What a Library Means to a Woman

Edith Wharton and the Will to Collect Books

Sheila Liming

ISBN: 9781517907044

Publication date: April 28th, 2020

272 Pages

14

8 x 5

"A generous reassessment of Edith Wharton and materialized cultures. With this exceptional interpretation of the modern bookshelf, Sheila Liming offers page after page of unanticipated insight into gender and literary production. This is mandatory reading for those of us committed, like Wharton, to harboring ‘an ethos of collecting’—and for those of us, like this brave critic, committed to Wharton herself."—Scott Herring, Indiana University

"This imaginative, deeply learned study illuminates the role of libraries and books for Edith Wharton, but it also provides an important examination of what the art of collecting books in the late nineteenth century tells us about how women writers and readers created networks of intellectual labor and ambition. Lyrically written and brilliantly argued, Sheila Liming’s study is also an indispensable meditation on the act of collecting and the unseen worlds ordinary and extraordinary readers and writers created through it."—Stephanie Foote, author of The Parvenu’s Plot: Gender, Culture, and Class in the Age of Realism

 

"It makes sense that Liming would posit the meaning of libraries in general in a book about what a library means to a woman: the universalization of intellectual inheritance passes by necessity through women. Sheila Liming’s fascinating book proves her to be an exemplary heir."—Los Angeles Review of Books

 

"An enormously valuable addition to our understanding of one of the twentieth century’s most literary bibliophiles."—ALH Online Review

 


Examining the personal library and the making of self

When writer Edith Wharton died in 1937, without any children, her library of more than five thousand volumes was divided and subsequently sold. Decades later, it was reassembled and returned to The Mount, her historic Massachusetts estate. What a Library Means to a Woman examines personal libraries as technologies of self-creation in modern America, focusing on Wharton and her remarkable collection of books.

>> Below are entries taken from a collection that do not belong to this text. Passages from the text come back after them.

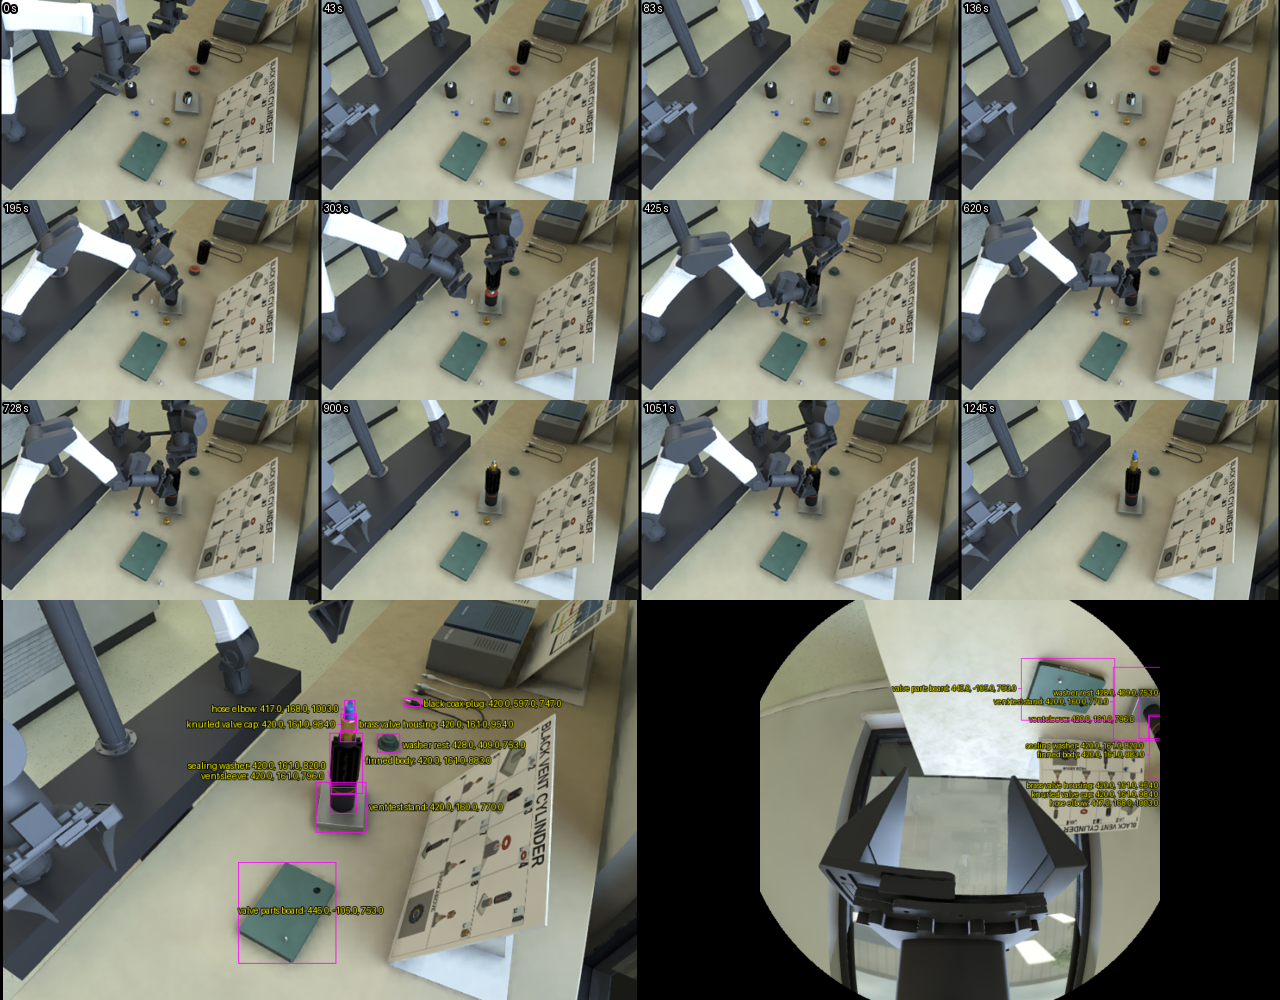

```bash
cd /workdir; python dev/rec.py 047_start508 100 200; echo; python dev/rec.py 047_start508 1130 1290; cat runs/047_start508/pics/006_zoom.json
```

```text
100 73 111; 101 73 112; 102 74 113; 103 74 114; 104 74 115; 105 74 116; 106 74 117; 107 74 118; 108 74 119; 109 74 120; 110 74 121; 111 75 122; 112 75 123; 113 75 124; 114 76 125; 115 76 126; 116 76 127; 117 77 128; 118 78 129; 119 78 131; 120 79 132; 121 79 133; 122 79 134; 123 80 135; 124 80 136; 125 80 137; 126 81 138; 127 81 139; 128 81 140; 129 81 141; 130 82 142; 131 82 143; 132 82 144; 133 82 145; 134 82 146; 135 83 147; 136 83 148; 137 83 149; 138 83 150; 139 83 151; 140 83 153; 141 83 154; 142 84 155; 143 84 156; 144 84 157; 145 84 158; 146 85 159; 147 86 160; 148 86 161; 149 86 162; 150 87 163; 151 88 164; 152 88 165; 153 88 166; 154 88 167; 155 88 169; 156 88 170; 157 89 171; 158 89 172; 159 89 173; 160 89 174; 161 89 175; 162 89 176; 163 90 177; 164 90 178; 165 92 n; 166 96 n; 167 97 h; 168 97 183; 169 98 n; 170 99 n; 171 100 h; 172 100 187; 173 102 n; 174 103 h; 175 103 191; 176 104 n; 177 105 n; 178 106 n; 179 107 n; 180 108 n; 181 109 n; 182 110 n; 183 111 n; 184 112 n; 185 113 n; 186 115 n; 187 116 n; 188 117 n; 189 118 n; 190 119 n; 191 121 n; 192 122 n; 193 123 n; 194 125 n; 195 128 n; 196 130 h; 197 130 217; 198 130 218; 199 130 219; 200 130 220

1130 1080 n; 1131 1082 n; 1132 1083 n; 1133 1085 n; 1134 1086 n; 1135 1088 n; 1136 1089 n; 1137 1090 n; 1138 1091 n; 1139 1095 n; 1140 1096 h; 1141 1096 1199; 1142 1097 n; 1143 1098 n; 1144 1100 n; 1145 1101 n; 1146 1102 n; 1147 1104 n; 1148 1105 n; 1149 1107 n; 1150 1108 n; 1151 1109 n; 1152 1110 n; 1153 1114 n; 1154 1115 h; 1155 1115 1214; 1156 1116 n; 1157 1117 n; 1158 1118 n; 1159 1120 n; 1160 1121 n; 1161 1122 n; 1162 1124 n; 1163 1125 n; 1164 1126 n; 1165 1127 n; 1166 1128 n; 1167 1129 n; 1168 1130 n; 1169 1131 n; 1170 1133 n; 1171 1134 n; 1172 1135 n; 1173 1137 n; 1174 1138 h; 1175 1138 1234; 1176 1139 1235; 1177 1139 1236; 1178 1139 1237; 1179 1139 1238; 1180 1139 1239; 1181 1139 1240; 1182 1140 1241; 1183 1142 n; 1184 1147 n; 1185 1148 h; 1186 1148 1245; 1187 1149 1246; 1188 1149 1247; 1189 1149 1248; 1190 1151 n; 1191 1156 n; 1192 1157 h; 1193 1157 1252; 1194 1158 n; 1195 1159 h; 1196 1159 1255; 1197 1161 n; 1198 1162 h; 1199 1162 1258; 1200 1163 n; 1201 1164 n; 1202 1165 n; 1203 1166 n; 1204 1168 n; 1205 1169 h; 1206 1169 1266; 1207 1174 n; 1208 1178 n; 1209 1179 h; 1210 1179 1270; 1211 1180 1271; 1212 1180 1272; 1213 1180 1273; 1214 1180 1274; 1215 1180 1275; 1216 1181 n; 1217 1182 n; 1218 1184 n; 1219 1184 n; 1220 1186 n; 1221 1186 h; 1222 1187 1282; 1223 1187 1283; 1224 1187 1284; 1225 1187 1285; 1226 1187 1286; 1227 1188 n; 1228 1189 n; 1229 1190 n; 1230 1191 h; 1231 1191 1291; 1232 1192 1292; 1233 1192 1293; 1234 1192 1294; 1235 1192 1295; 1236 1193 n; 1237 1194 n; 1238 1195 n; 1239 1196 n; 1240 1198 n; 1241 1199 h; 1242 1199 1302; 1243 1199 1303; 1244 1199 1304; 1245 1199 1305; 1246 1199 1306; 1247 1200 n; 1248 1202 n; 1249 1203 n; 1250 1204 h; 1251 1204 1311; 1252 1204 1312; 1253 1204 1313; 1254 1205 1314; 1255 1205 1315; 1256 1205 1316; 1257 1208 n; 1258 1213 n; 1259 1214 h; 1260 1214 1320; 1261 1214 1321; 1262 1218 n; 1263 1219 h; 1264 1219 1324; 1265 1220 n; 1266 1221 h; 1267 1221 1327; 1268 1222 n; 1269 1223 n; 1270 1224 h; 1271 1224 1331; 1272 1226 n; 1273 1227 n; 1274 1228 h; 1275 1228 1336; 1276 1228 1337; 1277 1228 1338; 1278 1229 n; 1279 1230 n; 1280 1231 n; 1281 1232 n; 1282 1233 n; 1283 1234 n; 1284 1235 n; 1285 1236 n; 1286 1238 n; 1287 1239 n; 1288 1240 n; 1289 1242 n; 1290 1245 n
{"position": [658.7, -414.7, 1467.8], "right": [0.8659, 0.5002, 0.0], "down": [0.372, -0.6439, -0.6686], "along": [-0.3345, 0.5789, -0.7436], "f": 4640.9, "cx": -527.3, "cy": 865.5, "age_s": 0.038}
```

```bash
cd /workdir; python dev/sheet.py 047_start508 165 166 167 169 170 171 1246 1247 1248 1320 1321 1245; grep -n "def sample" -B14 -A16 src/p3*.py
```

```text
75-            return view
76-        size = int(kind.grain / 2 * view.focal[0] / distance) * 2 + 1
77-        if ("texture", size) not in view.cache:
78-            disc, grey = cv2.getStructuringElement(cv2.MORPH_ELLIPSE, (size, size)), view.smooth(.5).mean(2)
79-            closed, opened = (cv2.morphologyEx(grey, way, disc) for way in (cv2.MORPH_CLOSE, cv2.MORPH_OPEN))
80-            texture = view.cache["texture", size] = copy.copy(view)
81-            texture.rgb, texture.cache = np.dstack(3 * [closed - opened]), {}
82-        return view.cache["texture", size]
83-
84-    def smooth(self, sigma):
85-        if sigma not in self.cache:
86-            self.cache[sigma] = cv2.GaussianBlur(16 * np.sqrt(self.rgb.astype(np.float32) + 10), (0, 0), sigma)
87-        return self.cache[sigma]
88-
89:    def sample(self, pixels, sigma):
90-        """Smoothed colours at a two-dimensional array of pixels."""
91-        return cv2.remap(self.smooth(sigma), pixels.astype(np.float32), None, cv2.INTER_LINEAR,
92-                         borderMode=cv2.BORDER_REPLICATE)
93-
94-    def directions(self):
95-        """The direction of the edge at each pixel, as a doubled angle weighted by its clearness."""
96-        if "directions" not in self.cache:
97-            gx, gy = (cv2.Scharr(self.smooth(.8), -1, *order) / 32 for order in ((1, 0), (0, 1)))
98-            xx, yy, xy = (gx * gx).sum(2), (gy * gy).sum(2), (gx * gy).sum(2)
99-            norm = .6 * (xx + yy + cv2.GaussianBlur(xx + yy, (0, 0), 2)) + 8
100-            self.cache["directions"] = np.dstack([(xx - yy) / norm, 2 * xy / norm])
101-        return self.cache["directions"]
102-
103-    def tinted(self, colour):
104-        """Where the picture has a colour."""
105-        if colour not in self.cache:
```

Sheila Liming explores the connection between libraries and self-making in late nineteenth- and early twentieth-century American culture, from the 1860s to the 1930s. She tells the story of Wharton’s library in concert with Wharton scholarship and treatises from this era concerning the wider fields of book history, material and print culture, and the histories (and pathologies) of collecting. Liming’s study blends literary and historical analysis while engaging with modern discussions about gender, inheritance, and hoarding. It offers a review of the many meanings of a library collection, while reading one specific collection in light of its owner’s literary celebrity.

What a Library Means to a Woman was born from Liming’s ongoing work digitizing the Wharton library collection. It ultimately argues for a multifaceted understanding of authorship by linking Wharton’s literary persona to her library, which was, as she saw it, the site of her self-making.  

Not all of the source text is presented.